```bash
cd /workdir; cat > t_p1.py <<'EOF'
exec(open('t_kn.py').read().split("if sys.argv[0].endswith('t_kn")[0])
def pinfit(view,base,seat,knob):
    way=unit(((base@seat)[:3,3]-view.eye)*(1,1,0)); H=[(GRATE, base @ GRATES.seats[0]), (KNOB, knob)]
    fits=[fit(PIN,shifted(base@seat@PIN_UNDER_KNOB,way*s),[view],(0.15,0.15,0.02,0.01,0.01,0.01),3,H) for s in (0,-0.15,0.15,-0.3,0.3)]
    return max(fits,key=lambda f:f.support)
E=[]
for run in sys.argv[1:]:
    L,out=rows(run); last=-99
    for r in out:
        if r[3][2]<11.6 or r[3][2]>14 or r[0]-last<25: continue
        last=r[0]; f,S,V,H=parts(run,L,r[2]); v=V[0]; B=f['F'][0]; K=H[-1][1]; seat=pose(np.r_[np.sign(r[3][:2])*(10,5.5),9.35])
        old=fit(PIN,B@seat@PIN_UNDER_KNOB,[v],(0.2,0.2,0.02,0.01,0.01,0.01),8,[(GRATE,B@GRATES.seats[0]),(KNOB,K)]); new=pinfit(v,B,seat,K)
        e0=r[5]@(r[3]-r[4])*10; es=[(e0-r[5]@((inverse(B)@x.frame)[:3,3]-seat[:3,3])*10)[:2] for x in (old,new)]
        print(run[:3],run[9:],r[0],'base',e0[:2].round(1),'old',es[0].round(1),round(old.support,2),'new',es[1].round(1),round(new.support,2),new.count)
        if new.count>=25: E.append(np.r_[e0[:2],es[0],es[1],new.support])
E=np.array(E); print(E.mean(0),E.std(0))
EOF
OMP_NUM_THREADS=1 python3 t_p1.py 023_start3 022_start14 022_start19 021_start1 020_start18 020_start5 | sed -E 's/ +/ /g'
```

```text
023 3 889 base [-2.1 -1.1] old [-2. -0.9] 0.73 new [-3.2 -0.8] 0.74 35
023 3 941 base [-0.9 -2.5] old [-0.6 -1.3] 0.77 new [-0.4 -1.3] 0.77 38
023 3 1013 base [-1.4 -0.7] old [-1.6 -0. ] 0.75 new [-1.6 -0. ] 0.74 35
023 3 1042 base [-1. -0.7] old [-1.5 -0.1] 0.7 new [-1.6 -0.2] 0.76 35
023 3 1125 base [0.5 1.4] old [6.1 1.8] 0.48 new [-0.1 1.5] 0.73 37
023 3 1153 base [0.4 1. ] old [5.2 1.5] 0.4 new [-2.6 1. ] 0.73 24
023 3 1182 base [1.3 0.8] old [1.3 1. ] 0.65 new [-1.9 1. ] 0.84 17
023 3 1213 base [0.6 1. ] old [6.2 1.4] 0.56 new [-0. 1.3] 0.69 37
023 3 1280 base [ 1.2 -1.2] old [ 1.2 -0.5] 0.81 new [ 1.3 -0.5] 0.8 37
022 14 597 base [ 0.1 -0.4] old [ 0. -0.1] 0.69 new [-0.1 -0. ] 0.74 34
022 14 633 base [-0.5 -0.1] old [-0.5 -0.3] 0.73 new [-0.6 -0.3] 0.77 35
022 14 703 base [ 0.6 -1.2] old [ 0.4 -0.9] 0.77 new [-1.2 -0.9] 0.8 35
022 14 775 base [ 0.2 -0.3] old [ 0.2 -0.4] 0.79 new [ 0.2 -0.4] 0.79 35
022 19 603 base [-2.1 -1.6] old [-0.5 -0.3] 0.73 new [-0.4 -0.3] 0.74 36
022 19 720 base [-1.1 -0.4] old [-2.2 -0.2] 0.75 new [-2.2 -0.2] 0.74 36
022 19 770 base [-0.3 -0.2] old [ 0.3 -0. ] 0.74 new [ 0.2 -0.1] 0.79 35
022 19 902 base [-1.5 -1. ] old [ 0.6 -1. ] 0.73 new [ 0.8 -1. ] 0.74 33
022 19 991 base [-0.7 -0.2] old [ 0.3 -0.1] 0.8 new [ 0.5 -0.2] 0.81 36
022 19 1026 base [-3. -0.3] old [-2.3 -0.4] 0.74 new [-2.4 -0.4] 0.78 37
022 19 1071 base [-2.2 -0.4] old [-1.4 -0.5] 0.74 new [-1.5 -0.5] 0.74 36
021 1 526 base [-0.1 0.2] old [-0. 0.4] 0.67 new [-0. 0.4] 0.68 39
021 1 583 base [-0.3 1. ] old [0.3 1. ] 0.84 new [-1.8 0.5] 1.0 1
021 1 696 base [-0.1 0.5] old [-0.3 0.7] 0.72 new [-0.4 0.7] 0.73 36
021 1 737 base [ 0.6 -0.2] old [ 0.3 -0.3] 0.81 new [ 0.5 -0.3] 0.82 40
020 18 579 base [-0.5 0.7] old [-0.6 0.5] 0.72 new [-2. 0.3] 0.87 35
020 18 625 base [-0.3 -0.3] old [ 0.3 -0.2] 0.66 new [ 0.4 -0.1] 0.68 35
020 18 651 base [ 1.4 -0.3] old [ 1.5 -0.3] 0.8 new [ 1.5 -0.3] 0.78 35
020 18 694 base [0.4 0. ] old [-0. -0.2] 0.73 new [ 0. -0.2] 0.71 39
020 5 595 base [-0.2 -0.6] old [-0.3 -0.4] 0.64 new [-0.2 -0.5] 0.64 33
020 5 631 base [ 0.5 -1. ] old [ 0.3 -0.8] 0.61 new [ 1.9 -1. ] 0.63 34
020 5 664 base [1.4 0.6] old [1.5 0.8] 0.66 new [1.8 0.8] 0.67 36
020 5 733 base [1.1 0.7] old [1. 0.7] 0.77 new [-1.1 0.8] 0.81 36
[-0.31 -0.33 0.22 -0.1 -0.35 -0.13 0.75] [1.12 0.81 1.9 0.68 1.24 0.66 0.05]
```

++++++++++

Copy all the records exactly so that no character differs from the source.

```bash
cd /workdir; cat > t_p1.py <<'EOF'
exec(open('t_kn.py').read().split("if sys.argv[0].endswith('t_kn")[0])
def pinfit(view,base,seat,knob):
    way=unit(((base@seat)[:3,3]-view.eye)*(1,1,0)); H=[(GRATE, base @ GRATES.seats[0]), (KNOB, knob)]
    fits=[fit(PIN,shifted(base@seat@PIN_UNDER_KNOB,way*s),[view],(0.15,0.15,0.02,0.01,0.01,0.01),3,H) for s in (0,-0.15,0.15,-0.3,0.3)]
    return max(fits,key=lambda f:f.support)
E=[]
for run in sys.argv[1:]:
    L,out=rows(run); last=-99
    for r in out:
        if r[3][2]<11.6 or r[3][2]>14 or r[0]-last<25: continue
        last=r[0]; f,S,V,H=parts(run,L,r[2]); v=V[0]; B=f['F'][0]; K=H[-1][1]; seat=pose(np.r_[np.sign(r[3][:2])*(10,5.5),9.35])
        old=fit(PIN,B@seat@PIN_UNDER_KNOB,[v],(0.2,0.2,0.02,0.01,0.01,0.01),8,[(GRATE,B@GRATES.seats[0]),(KNOB,K)]); new=pinfit(v,B,seat,K)
        e0=r[5]@(r[3]-r[4])*10; es=[(e0-r[5]@((inverse(B)@x.frame)[:3,3]-seat[:3,3])*10)[:2] for x in (old,new)]
        print(run[:3],run[9:],r[0],'base',e0[:2].round(1),'old',es[0].round(1),round(old.support,2),'new',es[1].round(1),round(new.support,2),new.count)
        if new.count>=25: E.append(np.r_[e0[:2],es[0],es[1],new.support])
E=np.array(E); print(E.mean(0),E.std(0))
EOF
OMP_NUM_THREADS=1 python3 t_p1.py 023_start3 022_start14 022_start19 021_start1 020_start18 020_start5 | sed -E 's/ +/ /g'
```

```text
023 3 889 base [-2.1 -1.1] old [-2. -0.9] 0.73 new [-3.2 -0.8] 0.74 35
023 3 941 base [-0.9 -2.5] old [-0.6 -1.3] 0.77 new [-0.4 -1.3] 0.77 38
023 3 1013 base [-1.4 -0.7] old [-1.6 -0. ] 0.75 new [-1.6 -0. ] 0.74 35
023 3 1042 base [-1. -0.7] old [-1.5 -0.1] 0.7 new [-1.6 -0.2] 0.76 35
023 3 1125 base [0.5 1.4] old [6.1 1.8] 0.48 new [-0.1 1.5] 0.73 37
023 3 1153 base [0.4 1. ] old [5.2 1.5] 0.4 new [-2.6 1. ] 0.73 24
023 3 1182 base [1.3 0.8] old [1.3 1. ] 0.65 new [-1.9 1. ] 0.84 17
023 3 1213 base [0.6 1. ] old [6.2 1.4] 0.56 new [-0. 1.3] 0.69 37
023 3 1280 base [ 1.2 -1.2] old [ 1.2 -0.5] 0.81 new [ 1.3 -0.5] 0.8 37
022 14 597 base [ 0.1 -0.4] old [ 0. -0.1] 0.69 new [-0.1 -0. ] 0.74 34
022 14 633 base [-0.5 -0.1] old [-0.5 -0.3] 0.73 new [-0.6 -0.3] 0.77 35
022 14 703 base [ 0.6 -1.2] old [ 0.4 -0.9] 0.77 new [-1.2 -0.9] 0.8 35
022 14 775 base [ 0.2 -0.3] old [ 0.2 -0.4] 0.79 new [ 0.2 -0.4] 0.79 35
022 19 603 base [-2.1 -1.6] old [-0.5 -0.3] 0.73 new [-0.4 -0.3] 0.74 36
022 19 720 base [-1.1 -0.4] old [-2.2 -0.2] 0.75 new [-2.2 -0.2] 0.74 36
022 19 770 base [-0.3 -0.2] old [ 0.3 -0. ] 0.74 new [ 0.2 -0.1] 0.79 35
022 19 902 base [-1.5 -1. ] old [ 0.6 -1. ] 0.73 new [ 0.8 -1. ] 0.74 33
022 19 991 base [-0.7 -0.2] old [ 0.3 -0.1] 0.8 new [ 0.5 -0.2] 0.81 36
022 19 1026 base [-3. -0.3] old [-2.3 -0.4] 0.74 new [-2.4 -0.4] 0.78 37
022 19 1071 base [-2.2 -0.4] old [-1.4 -0.5] 0.74 new [-1.5 -0.5] 0.74 36
021 1 526 base [-0.1 0.2] old [-0. 0.4] 0.67 new [-0. 0.4] 0.68 39
021 1 583 base [-0.3 1. ] old [0.3 1. ] 0.84 new [-1.8 0.5] 1.0 1
021 1 696 base [-0.1 0.5] old [-0.3 0.7] 0.72 new [-0.4 0.7] 0.73 36
021 1 737 base [ 0.6 -0.2] old [ 0.3 -0.3] 0.81 new [ 0.5 -0.3] 0.82 40
020 18 579 base [-0.5 0.7] old [-0.6 0.5] 0.72 new [-2. 0.3] 0.87 35
020 18 625 base [-0.3 -0.3] old [ 0.3 -0.2] 0.66 new [ 0.4 -0.1] 0.68 35
020 18 651 base [ 1.4 -0.3] old [ 1.5 -0.3] 0.8 new [ 1.5 -0.3] 0.78 35
020 18 694 base [0.4 0. ] old [-0. -0.2] 0.73 new [ 0. -0.2] 0.71 39
020 5 595 base [-0.2 -0.6] old [-0.3 -0.4] 0.64 new [-0.2 -0.5] 0.64 33
020 5 631 base [ 0.5 -1. ] old [ 0.3 -0.8] 0.61 new [ 1.9 -1. ] 0.63 34
020 5 664 base [1.4 0.6] old [1.5 0.8] 0.66 new [1.8 0.8] 0.67 36
020 5 733 base [1.1 0.7] old [1. 0.7] 0.77 new [-1.1 0.8] 0.81 36
[-0.31 -0.33 0.22 -0.1 -0.35 -0.13 0.75] [1.12 0.81 1.9 0.68 1.24 0.66 0.05]
```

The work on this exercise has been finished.